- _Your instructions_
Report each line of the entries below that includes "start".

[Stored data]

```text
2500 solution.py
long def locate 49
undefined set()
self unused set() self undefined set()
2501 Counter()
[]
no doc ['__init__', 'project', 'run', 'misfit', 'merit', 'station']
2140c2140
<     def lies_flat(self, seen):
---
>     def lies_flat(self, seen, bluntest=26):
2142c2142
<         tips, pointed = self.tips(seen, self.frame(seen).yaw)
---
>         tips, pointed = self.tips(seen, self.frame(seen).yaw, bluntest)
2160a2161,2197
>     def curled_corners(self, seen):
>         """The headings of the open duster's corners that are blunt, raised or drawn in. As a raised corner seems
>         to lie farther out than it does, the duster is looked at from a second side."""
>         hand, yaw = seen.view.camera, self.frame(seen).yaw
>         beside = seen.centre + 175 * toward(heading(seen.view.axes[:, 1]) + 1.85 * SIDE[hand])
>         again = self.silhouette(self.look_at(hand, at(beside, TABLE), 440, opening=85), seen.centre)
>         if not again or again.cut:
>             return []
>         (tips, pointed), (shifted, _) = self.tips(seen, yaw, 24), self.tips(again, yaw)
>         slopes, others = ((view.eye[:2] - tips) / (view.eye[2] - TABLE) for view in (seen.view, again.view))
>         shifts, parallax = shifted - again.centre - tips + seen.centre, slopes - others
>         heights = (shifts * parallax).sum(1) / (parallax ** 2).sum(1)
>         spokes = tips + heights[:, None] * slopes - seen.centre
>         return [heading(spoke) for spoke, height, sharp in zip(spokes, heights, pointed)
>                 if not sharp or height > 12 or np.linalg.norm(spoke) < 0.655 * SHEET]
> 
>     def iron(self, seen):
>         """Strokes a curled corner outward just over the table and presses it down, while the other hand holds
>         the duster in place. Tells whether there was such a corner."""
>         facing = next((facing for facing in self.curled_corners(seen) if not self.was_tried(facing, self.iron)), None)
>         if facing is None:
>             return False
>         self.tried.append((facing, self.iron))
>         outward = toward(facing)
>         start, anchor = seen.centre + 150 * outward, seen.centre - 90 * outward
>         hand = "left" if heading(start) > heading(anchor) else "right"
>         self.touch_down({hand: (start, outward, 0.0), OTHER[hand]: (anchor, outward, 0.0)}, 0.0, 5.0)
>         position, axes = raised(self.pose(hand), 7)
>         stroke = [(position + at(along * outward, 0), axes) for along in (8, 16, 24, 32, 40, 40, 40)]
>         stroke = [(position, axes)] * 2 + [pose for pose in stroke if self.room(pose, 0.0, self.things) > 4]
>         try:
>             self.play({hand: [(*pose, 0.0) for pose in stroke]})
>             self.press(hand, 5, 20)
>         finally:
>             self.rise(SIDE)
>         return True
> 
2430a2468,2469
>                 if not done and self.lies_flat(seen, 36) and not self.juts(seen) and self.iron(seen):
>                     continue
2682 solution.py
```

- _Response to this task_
>         start, anchor = seen.centre + 150 * outward, seen.centre - 90 * outward
>         hand = "left" if heading(start) > heading(anchor) else "right"
>         self.touch_down({hand: (start, outward, 0.0), OTHER[hand]: (anchor, outward, 0.0)}, 0.0, 5.0)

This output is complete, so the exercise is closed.